Treat it as a read-only inspection tool first, then move to write-oriented usage only when necessary.

Useful angles for understanding it

  • Inspect lower-level objects and refs
  • Write scripts or debug advanced issues
  • Verify internal repository state

Related reading

Read it alongside git status, git log, and git show so it is easier to see how the command changes history, refs, the index, or the working tree.

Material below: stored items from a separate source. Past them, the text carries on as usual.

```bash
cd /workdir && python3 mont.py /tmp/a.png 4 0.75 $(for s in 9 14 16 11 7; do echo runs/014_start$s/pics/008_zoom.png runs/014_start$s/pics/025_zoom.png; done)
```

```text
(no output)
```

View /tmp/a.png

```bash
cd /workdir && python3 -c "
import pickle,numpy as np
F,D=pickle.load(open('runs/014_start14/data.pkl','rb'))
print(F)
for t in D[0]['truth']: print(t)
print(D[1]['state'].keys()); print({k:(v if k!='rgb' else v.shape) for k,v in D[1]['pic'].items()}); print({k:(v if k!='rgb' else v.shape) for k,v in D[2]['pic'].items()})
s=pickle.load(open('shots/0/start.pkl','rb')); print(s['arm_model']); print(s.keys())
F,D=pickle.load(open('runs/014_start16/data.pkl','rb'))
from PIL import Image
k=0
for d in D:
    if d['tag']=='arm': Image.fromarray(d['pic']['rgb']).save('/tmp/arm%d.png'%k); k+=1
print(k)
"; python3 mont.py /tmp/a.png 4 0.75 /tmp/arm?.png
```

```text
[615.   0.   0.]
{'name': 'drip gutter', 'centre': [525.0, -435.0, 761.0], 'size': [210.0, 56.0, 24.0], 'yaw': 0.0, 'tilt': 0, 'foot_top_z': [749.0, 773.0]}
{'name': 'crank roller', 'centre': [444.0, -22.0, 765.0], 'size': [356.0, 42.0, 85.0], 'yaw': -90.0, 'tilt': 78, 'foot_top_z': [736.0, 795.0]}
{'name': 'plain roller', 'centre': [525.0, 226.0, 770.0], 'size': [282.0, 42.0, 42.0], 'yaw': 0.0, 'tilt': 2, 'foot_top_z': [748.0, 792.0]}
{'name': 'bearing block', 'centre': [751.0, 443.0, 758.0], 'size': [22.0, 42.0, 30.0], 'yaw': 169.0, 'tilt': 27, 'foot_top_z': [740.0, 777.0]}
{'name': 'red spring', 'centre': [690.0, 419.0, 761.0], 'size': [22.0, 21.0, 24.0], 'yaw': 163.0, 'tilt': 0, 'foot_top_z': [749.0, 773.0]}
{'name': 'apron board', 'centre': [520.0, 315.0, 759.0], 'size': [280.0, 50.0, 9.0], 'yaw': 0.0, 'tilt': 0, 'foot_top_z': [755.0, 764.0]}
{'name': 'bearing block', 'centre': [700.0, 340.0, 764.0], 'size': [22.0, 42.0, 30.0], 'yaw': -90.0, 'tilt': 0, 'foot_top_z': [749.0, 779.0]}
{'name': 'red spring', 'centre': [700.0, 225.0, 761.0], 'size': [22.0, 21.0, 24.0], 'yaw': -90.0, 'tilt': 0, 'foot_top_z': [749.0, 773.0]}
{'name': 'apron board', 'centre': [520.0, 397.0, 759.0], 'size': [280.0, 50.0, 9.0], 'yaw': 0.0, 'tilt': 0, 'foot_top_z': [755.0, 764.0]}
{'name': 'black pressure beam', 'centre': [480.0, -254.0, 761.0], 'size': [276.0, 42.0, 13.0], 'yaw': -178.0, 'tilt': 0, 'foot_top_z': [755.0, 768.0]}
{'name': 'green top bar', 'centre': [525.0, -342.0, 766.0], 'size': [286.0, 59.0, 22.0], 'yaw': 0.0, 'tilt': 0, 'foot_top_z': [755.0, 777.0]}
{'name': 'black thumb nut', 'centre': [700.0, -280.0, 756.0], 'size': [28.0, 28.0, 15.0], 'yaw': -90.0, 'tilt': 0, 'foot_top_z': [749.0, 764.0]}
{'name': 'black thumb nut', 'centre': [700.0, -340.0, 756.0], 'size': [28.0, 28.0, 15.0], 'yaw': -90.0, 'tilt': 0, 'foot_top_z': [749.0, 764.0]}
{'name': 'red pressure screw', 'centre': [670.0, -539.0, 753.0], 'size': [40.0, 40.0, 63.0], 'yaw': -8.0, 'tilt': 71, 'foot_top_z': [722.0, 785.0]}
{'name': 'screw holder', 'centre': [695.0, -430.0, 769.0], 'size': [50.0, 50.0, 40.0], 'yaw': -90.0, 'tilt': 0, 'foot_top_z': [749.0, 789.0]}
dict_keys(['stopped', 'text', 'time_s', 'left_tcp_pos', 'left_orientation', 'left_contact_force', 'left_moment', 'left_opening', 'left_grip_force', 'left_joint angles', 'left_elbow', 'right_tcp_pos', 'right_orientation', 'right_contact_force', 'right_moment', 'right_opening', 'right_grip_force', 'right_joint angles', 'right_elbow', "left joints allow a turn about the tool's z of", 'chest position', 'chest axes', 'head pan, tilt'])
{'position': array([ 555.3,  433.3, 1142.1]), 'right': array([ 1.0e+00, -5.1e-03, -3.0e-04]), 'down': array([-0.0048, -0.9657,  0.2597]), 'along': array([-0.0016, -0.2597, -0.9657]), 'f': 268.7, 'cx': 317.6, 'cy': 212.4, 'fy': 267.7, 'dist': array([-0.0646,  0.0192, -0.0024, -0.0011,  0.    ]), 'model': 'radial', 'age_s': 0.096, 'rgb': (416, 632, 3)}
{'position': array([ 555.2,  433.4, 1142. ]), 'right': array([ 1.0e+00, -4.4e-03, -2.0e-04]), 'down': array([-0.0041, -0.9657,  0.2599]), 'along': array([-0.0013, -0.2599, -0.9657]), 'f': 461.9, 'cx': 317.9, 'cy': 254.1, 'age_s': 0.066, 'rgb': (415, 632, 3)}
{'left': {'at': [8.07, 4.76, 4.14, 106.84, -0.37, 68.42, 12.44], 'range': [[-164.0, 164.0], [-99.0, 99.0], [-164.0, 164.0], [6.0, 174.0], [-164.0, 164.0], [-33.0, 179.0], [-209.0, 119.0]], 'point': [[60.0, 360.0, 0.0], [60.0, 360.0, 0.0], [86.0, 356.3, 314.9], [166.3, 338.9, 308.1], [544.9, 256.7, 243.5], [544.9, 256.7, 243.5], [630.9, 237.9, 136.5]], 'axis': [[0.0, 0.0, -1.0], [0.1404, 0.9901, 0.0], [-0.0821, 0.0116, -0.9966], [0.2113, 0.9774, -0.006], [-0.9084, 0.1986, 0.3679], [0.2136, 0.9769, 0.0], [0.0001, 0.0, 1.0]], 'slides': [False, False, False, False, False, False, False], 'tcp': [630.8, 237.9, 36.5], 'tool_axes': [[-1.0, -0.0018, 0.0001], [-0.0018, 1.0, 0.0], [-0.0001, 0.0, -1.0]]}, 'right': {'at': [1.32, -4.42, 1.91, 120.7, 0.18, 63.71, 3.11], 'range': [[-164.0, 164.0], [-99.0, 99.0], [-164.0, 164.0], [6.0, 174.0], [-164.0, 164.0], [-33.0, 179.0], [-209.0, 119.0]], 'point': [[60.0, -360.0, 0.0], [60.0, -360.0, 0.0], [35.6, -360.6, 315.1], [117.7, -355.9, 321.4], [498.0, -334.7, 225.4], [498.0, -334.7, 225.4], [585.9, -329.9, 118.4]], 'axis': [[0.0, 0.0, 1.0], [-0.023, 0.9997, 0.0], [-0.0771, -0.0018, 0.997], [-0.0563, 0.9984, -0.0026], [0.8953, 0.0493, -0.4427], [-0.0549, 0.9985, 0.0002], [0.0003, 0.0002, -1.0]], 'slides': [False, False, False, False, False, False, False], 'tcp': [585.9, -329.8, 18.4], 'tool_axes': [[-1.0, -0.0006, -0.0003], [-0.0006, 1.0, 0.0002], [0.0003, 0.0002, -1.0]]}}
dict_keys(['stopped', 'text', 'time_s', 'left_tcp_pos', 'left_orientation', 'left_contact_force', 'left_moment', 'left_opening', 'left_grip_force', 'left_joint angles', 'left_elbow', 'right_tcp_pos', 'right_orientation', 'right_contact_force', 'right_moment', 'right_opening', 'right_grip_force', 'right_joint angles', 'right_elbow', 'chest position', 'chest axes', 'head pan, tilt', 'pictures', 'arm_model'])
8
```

What problem this command solves in a workflow

git ls-tree solves the problem of "what files and directories does a given tree object contain?". It lists the directory and file entries inside a specified tree object, showing each entry's type, mode, and blob hash.

Typical use cases

  • View the complete directory structure of a commit by running git ls-tree -r HEAD to recursively list all files and subdirectories.
  • Parse the contents of a specific directory in a script by using git ls-tree HEAD:src/ to see file entries under a given path.
  • Verify the blob hash of a file in a specific commit with git ls-tree HEAD path/to/file to retrieve its object ID.

Diagram view

List tree object contentsls-tree reads tree objects from the object database and outputs their directory and file entries. It is a pure read-only operation.
Tree object
Tree object referenceRecursive optionTarget path
Outputs
File modeObject type (blob/tree)Object hashFile path
ls-tree only reads tree object contents without changing anything. It shows the directory structure at a specific snapshot moment.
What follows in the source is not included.